Dr. Lynn K. Jones is a Board Certified Coach and an Advanced Certified Personal and Executive Coach based in Santa Barbara, California. She is a sought after coach and consultant for organizations and individuals across the US. Her doctoral work completed at the Wurzweiler School of Social Work, Yeshiva University concerned organizational culture; she coaches, consults and trains organizations on what they need to do to create organizational cultures that are aligned with their vision and values using a process of Appreciative Inquiry. She coaches individuals on achieving their reflected best selves. A MSW@USC faculty member, Dr. Lynn K. Jones, MSW, DSW, CSWM, teaches Human Behavior and Social Environment and Leadership to social work students at the University of Southern California.

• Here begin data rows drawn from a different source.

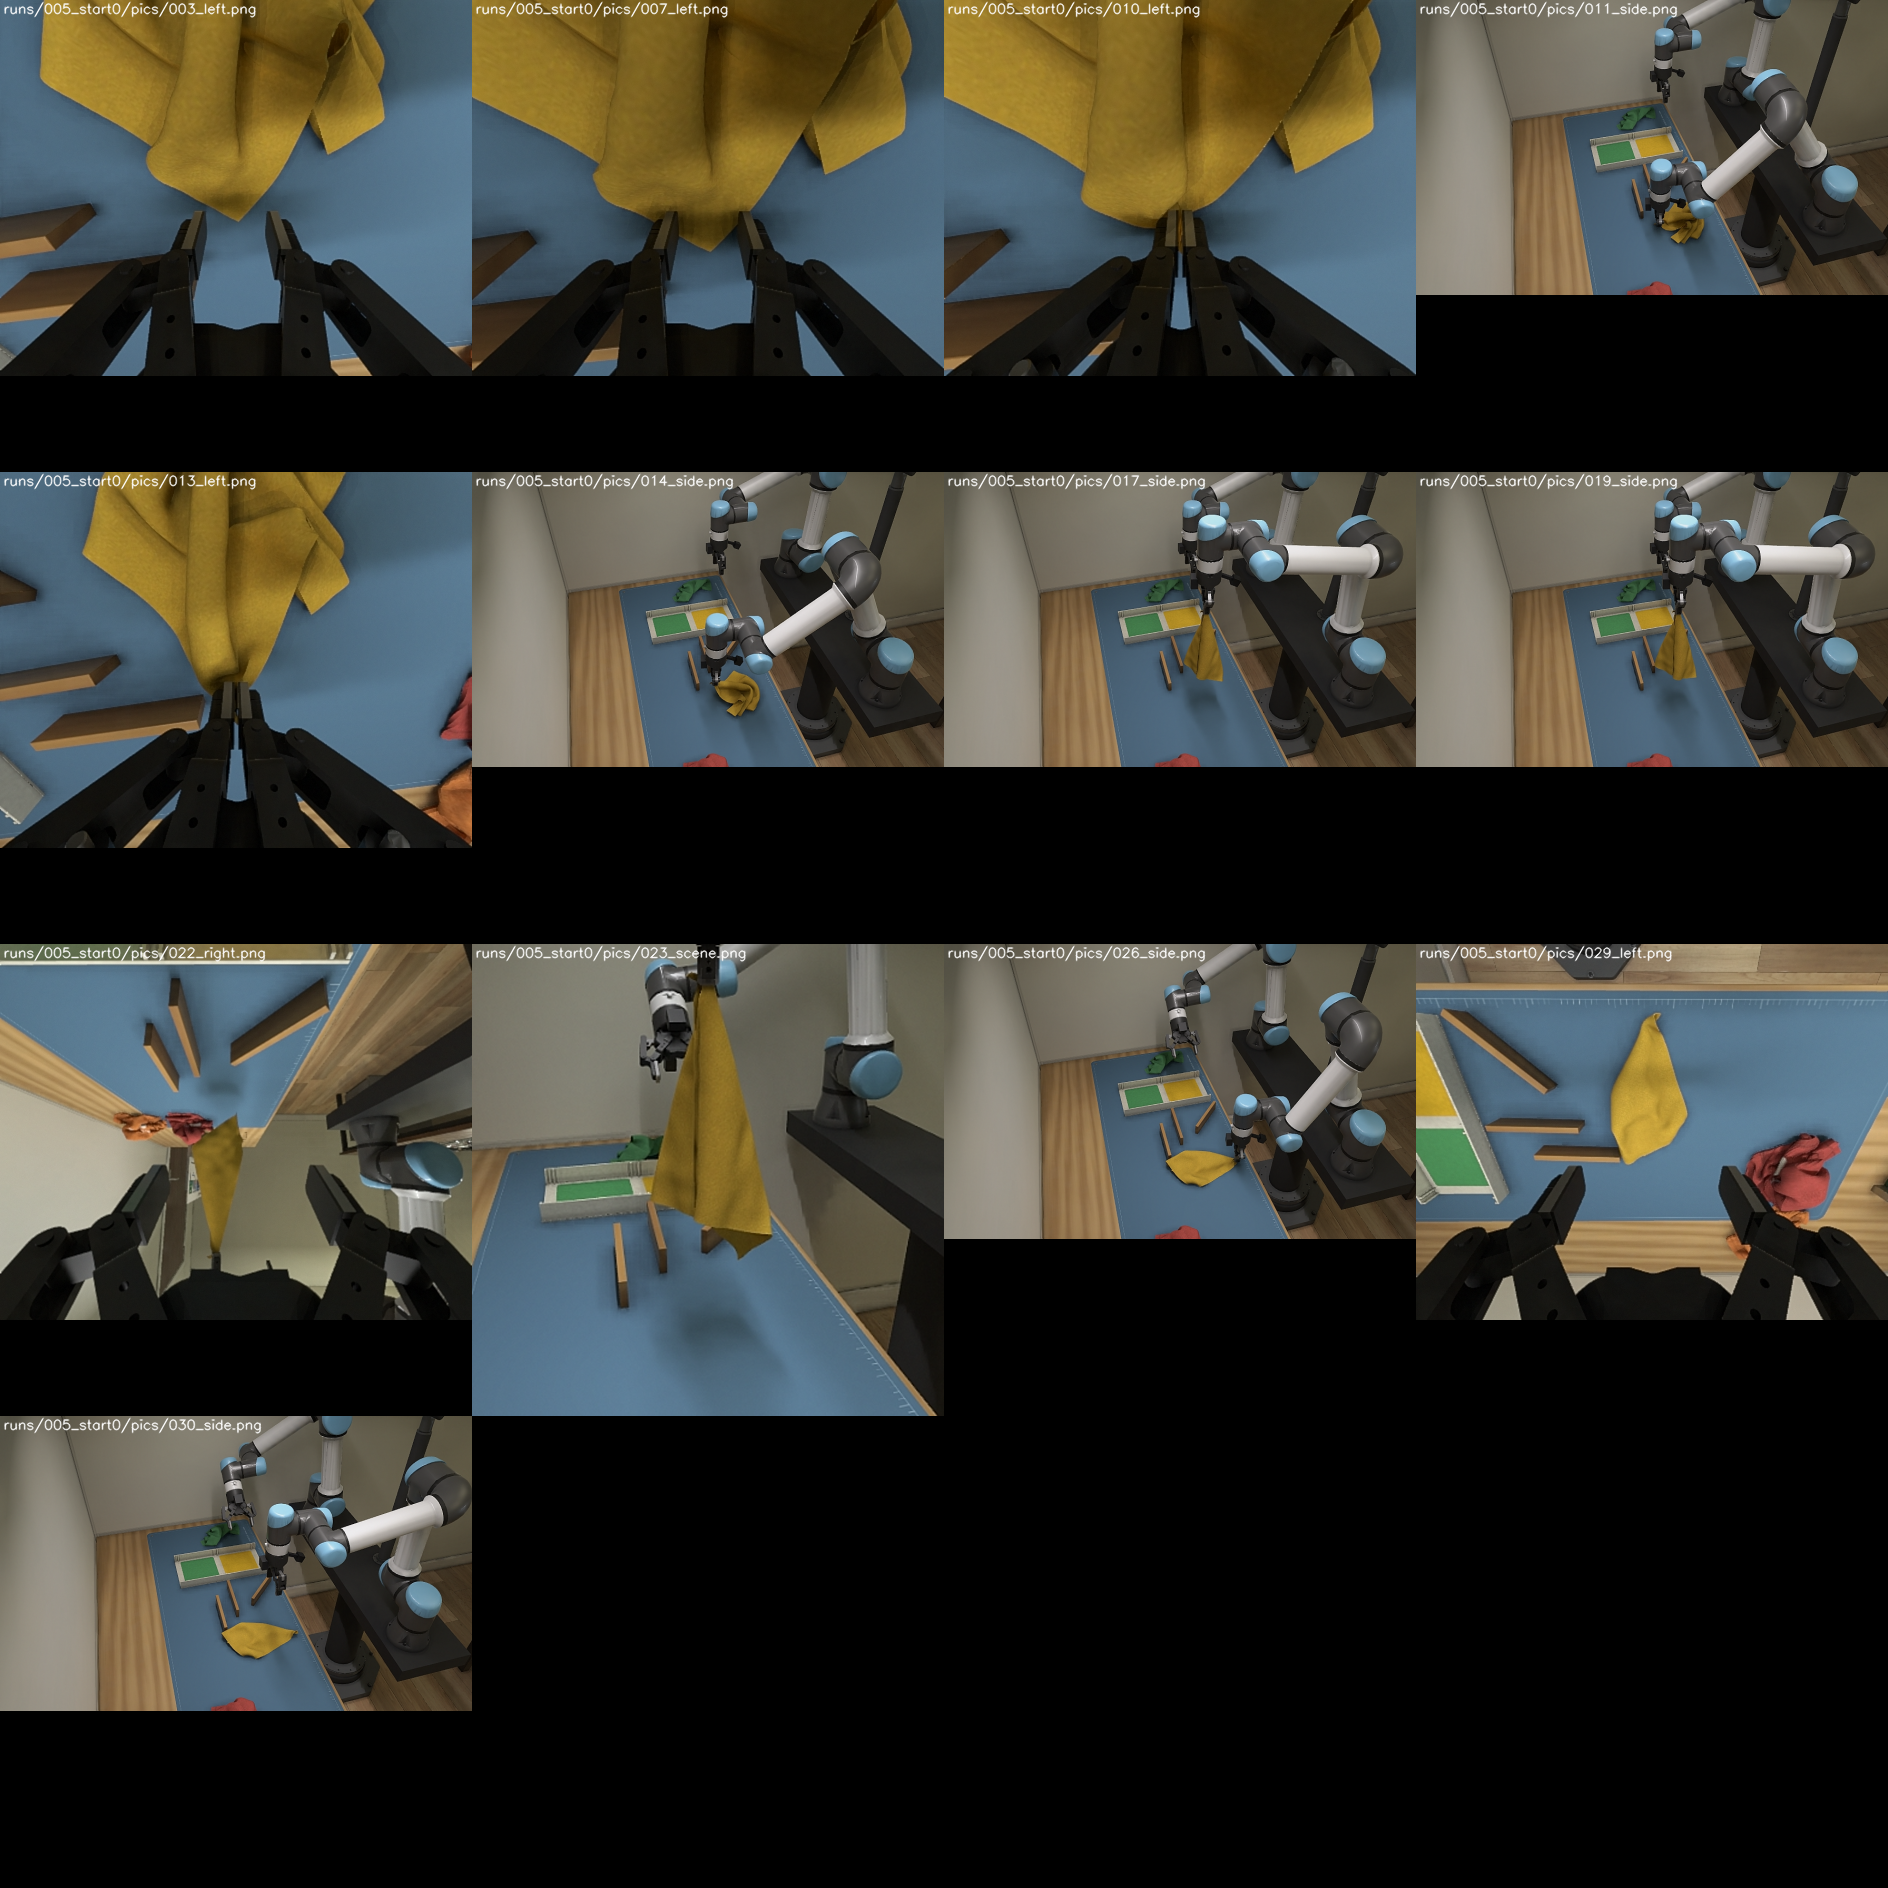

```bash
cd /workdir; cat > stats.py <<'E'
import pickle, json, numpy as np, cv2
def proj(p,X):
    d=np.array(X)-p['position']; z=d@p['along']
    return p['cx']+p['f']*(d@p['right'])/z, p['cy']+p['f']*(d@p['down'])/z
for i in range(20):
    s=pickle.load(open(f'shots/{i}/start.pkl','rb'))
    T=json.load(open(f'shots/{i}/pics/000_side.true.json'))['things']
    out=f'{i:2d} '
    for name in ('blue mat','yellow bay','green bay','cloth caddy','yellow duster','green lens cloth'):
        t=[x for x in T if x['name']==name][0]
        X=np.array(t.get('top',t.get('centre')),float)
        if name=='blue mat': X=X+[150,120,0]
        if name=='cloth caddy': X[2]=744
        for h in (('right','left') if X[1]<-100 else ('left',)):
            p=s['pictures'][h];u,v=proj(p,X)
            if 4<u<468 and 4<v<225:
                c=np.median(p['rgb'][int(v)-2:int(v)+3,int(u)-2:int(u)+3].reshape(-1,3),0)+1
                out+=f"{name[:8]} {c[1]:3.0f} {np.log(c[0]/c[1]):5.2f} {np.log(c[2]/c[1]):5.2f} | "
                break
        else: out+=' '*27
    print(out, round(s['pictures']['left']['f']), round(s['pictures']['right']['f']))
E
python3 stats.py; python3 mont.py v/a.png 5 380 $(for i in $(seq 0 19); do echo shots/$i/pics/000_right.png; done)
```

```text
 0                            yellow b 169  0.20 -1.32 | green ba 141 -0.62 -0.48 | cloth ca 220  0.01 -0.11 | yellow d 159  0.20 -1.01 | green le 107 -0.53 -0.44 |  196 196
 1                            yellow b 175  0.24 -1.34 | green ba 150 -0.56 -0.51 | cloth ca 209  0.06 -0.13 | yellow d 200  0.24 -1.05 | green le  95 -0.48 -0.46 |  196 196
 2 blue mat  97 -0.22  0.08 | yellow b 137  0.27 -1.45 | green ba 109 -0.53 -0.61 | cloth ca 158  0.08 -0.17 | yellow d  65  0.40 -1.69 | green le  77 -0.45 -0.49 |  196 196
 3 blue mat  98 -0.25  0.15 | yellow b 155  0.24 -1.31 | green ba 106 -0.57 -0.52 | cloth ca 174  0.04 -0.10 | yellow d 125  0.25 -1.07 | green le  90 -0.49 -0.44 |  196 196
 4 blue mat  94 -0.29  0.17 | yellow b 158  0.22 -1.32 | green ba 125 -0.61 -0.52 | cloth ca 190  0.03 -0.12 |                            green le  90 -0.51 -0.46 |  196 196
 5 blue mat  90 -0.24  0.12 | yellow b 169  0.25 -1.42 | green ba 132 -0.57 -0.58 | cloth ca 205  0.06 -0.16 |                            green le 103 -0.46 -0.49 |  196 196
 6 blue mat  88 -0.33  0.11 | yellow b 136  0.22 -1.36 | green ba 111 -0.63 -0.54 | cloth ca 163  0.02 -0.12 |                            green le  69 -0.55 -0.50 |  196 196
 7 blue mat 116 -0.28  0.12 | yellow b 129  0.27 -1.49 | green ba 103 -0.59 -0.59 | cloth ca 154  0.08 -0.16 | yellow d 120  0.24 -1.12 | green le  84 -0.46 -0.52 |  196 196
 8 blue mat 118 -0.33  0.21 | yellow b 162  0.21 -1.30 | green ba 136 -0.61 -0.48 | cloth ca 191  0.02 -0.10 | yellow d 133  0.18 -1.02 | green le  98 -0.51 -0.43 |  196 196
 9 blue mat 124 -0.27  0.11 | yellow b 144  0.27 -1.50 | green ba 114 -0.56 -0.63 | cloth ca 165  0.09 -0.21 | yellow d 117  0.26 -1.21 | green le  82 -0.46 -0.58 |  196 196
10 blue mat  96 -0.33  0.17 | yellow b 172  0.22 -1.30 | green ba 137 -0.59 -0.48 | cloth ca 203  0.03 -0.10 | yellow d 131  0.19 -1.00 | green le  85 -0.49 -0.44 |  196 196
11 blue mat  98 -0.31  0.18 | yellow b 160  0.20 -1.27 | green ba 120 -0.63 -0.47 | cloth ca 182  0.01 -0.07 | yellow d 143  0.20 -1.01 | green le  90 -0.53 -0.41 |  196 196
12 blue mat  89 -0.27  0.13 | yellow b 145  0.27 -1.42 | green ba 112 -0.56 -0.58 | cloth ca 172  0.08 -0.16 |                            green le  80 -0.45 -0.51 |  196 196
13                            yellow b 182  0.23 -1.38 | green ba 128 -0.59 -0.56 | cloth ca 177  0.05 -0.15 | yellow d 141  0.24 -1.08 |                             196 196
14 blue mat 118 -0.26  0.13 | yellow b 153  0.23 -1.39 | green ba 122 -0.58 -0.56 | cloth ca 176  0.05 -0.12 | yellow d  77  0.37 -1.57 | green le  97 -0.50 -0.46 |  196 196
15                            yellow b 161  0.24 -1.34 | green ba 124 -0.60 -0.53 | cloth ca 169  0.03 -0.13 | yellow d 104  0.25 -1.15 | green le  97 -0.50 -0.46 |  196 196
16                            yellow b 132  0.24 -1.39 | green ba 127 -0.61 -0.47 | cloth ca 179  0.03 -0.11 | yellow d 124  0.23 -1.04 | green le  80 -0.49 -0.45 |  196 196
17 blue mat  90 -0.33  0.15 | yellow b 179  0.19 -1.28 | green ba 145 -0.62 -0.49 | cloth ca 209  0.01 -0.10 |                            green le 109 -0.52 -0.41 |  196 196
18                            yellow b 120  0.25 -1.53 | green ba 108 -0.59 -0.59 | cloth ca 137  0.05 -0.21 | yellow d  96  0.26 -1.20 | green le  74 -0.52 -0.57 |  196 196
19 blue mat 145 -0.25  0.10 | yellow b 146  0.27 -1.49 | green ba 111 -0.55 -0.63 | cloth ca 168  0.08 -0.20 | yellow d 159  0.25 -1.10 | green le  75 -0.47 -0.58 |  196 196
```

BCC Board Certified Coach #1487
I am in the midst of working with a professional organizing right now. We tackled the core areas and now I’m scheduling uncluttering time to finish the job. Ditto to everything Regina said.
Christina M. Weber, MS
Licensed Clinical Marriage and Family Therapist
Catholic Coach
http://www.catholicwomensguide.com
That is awesome, Christina! What was the best outcome for you of getting organized?
Appreciatively,
Lynn
I had help de-cluttering my closet and clothes. It made me feel like I’d lost weight.
My look greatly improved when I could confront my clothes and feel good about them.
When I help a client go through their jewelry, repair this, polish that, sell that for gold credit, re-design this to be up to date or honor that ancestor, the final result is more jewelry love and more joy in going to the jewelry box.
Thanks for this post Dr. Jones.
Jewelry De-Clutterer,
Calla Gold (Calla Gold Jewelry)
Both such good examples, Calla of how getting unstuck from clutter has such a tangible impact on how we feel and think about things.
Appreciatively,
Lynn
This blog speaks to all of us! I especially liked tip #6 which is to clearly define (or redefine) success. It helped me surface my own expectations of myself. It made me realize I was comparing my desired end result to a perfect magazine photo spread. I also was picturing a retired friend’s household that does not include a messy teenage boy, a dog, and who has lots more help.
So thanks for taking some of that pressure off! I’d rather keep the teenager and the dog and make incremental progress.
Thanks for commenting, Nancy! Isn’t it interesting how many of our mental images are picture perfect, but totally unreasonable when we take the time to examine them.
Appreciatively,
Lynn
I had a friend who had a minimalist house. I mean REALLY minimal. I felt so good in her house and wished my house could be like that.
When I tell my friends that I would like to just get rid of all the dust catchers and nick nack-they all say “but it’s so charming and fun to look at”.
I feel it’s a burden. Keeping all those items clean is a job I’d rather not do. I live in a mountain cabin and the nick nacks are charming. I’d love to have a modern house, with clean lines, devoid of clutter. I feel I could think better in a house like that.In my dreams!!